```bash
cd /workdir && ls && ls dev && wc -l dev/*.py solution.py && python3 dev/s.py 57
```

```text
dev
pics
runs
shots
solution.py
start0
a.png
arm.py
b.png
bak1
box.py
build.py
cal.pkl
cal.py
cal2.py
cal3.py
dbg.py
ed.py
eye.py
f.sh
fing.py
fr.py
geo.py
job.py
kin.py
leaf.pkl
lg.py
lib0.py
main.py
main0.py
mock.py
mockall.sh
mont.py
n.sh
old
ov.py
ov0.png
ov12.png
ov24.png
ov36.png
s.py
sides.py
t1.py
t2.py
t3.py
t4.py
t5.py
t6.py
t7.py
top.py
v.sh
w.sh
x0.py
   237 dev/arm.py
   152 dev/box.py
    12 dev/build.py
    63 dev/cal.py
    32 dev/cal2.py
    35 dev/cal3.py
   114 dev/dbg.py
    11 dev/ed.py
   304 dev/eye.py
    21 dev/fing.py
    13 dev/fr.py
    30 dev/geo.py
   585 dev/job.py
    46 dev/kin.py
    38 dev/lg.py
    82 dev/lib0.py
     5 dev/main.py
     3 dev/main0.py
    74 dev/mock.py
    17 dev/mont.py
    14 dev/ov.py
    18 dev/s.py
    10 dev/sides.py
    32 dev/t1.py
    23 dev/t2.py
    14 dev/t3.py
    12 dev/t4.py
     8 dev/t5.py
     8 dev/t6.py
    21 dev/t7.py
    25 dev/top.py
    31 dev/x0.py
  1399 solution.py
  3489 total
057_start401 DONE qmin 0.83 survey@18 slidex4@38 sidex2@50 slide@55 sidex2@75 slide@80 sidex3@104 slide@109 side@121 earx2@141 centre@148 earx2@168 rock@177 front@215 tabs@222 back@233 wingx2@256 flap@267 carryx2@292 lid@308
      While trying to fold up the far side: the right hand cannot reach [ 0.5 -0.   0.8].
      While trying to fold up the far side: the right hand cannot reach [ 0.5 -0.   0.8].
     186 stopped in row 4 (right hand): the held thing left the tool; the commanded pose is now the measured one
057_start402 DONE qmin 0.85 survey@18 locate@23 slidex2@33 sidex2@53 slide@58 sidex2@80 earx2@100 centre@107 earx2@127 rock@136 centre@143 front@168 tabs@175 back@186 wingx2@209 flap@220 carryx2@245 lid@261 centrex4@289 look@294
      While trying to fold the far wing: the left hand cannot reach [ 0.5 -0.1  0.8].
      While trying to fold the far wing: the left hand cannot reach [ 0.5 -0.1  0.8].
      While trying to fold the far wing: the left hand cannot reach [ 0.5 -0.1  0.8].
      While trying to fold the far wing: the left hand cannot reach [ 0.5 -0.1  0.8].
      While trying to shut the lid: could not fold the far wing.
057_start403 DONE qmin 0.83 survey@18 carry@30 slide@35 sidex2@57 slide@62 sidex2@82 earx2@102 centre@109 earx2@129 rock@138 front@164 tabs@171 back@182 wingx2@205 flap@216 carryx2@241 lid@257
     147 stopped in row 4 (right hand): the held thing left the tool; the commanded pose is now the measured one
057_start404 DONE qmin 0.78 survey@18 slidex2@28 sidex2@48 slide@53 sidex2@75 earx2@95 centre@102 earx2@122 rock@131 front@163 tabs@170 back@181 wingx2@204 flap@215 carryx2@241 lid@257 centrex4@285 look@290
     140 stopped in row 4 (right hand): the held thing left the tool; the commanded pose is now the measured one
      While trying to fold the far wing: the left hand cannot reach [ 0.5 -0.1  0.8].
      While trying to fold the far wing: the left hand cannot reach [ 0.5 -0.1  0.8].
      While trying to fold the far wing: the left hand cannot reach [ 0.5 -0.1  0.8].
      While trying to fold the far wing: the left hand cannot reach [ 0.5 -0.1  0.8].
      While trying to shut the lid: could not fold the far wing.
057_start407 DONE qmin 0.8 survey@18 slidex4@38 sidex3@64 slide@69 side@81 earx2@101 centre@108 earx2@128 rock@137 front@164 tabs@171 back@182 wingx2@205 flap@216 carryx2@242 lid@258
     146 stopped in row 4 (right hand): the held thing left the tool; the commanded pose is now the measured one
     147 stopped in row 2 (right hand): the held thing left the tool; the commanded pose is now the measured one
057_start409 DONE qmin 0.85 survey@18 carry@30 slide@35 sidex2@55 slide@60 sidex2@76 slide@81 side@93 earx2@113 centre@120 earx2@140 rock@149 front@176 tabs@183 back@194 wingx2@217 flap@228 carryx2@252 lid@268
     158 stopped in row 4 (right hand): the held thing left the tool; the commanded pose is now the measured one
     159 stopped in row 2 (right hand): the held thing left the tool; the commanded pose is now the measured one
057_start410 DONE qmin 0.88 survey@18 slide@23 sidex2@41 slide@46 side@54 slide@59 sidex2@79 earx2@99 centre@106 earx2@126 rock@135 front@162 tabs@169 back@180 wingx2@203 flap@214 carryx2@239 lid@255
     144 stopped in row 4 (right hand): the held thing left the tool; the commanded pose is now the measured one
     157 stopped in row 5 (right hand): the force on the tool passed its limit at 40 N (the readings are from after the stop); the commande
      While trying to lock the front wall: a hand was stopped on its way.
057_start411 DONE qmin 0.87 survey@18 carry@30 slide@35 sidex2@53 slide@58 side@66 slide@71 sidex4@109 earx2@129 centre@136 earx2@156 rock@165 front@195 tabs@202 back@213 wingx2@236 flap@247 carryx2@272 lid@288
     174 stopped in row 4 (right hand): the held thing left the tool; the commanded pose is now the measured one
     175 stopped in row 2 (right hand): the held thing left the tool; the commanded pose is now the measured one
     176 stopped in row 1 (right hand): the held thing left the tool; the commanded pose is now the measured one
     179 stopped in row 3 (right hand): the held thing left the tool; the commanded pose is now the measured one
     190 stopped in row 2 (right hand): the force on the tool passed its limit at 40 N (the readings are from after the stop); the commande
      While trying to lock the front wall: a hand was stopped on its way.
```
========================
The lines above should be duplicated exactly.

```bash
cd /workdir && ls && ls dev && wc -l dev/*.py solution.py && python3 dev/s.py 57
```

```text
dev
pics
runs
shots
solution.py
start0
a.png
arm.py
b.png
bak1
box.py
build.py
cal.pkl
cal.py
cal2.py
cal3.py
dbg.py
ed.py
eye.py
f.sh
fing.py
fr.py
geo.py
job.py
kin.py
leaf.pkl
lg.py
lib0.py
main.py
main0.py
mock.py
mockall.sh
mont.py
n.sh
old
ov.py
ov0.png
ov12.png
ov24.png
ov36.png
s.py
sides.py
t1.py
t2.py
t3.py
t4.py
t5.py
t6.py
t7.py
top.py
v.sh
w.sh
x0.py
   237 dev/arm.py
   152 dev/box.py
    12 dev/build.py
    63 dev/cal.py
    32 dev/cal2.py
    35 dev/cal3.py
   114 dev/dbg.py
    11 dev/ed.py
   304 dev/eye.py
    21 dev/fing.py
    13 dev/fr.py
    30 dev/geo.py
   585 dev/job.py
    46 dev/kin.py
    38 dev/lg.py
    82 dev/lib0.py
     5 dev/main.py
     3 dev/main0.py
    74 dev/mock.py
    17 dev/mont.py
    14 dev/ov.py
    18 dev/s.py
    10 dev/sides.py
    32 dev/t1.py
    23 dev/t2.py
    14 dev/t3.py
    12 dev/t4.py
     8 dev/t5.py
     8 dev/t6.py
    21 dev/t7.py
    25 dev/top.py
    31 dev/x0.py
  1399 solution.py
  3489 total
057_start401 DONE qmin 0.83 survey@18 slidex4@38 sidex2@50 slide@55 sidex2@75 slide@80 sidex3@104 slide@109 side@121 earx2@141 centre@148 earx2@168 rock@177 front@215 tabs@222 back@233 wingx2@256 flap@267 carryx2@292 lid@308
      While trying to fold up the far side: the right hand cannot reach [ 0.5 -0.   0.8].
      While trying to fold up the far side: the right hand cannot reach [ 0.5 -0.   0.8].
     186 stopped in row 4 (right hand): the held thing left the tool; the commanded pose is now the measured one
057_start402 DONE qmin 0.85 survey@18 locate@23 slidex2@33 sidex2@53 slide@58 sidex2@80 earx2@100 centre@107 earx2@127 rock@136 centre@143 front@168 tabs@175 back@186 wingx2@209 flap@220 carryx2@245 lid@261 centrex4@289 look@294
      While trying to fold the far wing: the left hand cannot reach [ 0.5 -0.1  0.8].
      While trying to fold the far wing: the left hand cannot reach [ 0.5 -0.1  0.8].
      While trying to fold the far wing: the left hand cannot reach [ 0.5 -0.1  0.8].
      While trying to fold the far wing: the left hand cannot reach [ 0.5 -0.1  0.8].
      While trying to shut the lid: could not fold the far wing.
057_start403 DONE qmin 0.83 survey@18 carry@30 slide@35 sidex2@57 slide@62 sidex2@82 earx2@102 centre@109 earx2@129 rock@138 front@164 tabs@171 back@182 wingx2@205 flap@216 carryx2@241 lid@257
     147 stopped in row 4 (right hand): the held thing left the tool; the commanded pose is now the measured one
057_start404 DONE qmin 0.78 survey@18 slidex2@28 sidex2@48 slide@53 sidex2@75 earx2@95 centre@102 earx2@122 rock@131 front@163 tabs@170 back@181 wingx2@204 flap@215 carryx2@241 lid@257 centrex4@285 look@290
     140 stopped in row 4 (right hand): the held thing left the tool; the commanded pose is now the measured one
      While trying to fold the far wing: the left hand cannot reach [ 0.5 -0.1  0.8].
      While trying to fold the far wing: the left hand cannot reach [ 0.5 -0.1  0.8].
      While trying to fold the far wing: the left hand cannot reach [ 0.5 -0.1  0.8].
      While trying to fold the far wing: the left hand cannot reach [ 0.5 -0.1  0.8].
      While trying to shut the lid: could not fold the far wing.
057_start407 DONE qmin 0.8 survey@18 slidex4@38 sidex3@64 slide@69 side@81 earx2@101 centre@108 earx2@128 rock@137 front@164 tabs@171 back@182 wingx2@205 flap@216 carryx2@242 lid@258
     146 stopped in row 4 (right hand): the held thing left the tool; the commanded pose is now the measured one
     147 stopped in row 2 (right hand): the held thing left the tool; the commanded pose is now the measured one
057_start409 DONE qmin 0.85 survey@18 carry@30 slide@35 sidex2@55 slide@60 sidex2@76 slide@81 side@93 earx2@113 centre@120 earx2@140 rock@149 front@176 tabs@183 back@194 wingx2@217 flap@228 carryx2@252 lid@268
     158 stopped in row 4 (right hand): the held thing left the tool; the commanded pose is now the measured one
     159 stopped in row 2 (right hand): the held thing left the tool; the commanded pose is now the measured one
057_start410 DONE qmin 0.88 survey@18 slide@23 sidex2@41 slide@46 side@54 slide@59 sidex2@79 earx2@99 centre@106 earx2@126 rock@135 front@162 tabs@169 back@180 wingx2@203 flap@214 carryx2@239 lid@255
     144 stopped in row 4 (right hand): the held thing left the tool; the commanded pose is now the measured one
     157 stopped in row 5 (right hand): the force on the tool passed its limit at 40 N (the readings are from after the stop); the commande
      While trying to lock the front wall: a hand was stopped on its way.
057_start411 DONE qmin 0.87 survey@18 carry@30 slide@35 sidex2@53 slide@58 side@66 slide@71 sidex4@109 earx2@129 centre@136 earx2@156 rock@165 front@195 tabs@202 back@213 wingx2@236 flap@247 carryx2@272 lid@288
     174 stopped in row 4 (right hand): the held thing left the tool; the commanded pose is now the measured one
     175 stopped in row 2 (right hand): the held thing left the tool; the commanded pose is now the measured one
     176 stopped in row 1 (right hand): the held thing left the tool; the commanded pose is now the measured one
     179 stopped in row 3 (right hand): the held thing left the tool; the commanded pose is now the measured one
     190 stopped in row 2 (right hand): the force on the tool passed its limit at 40 N (the readings are from after the stop); the commande
      While trying to lock the front wall: a hand was stopped on its way.
```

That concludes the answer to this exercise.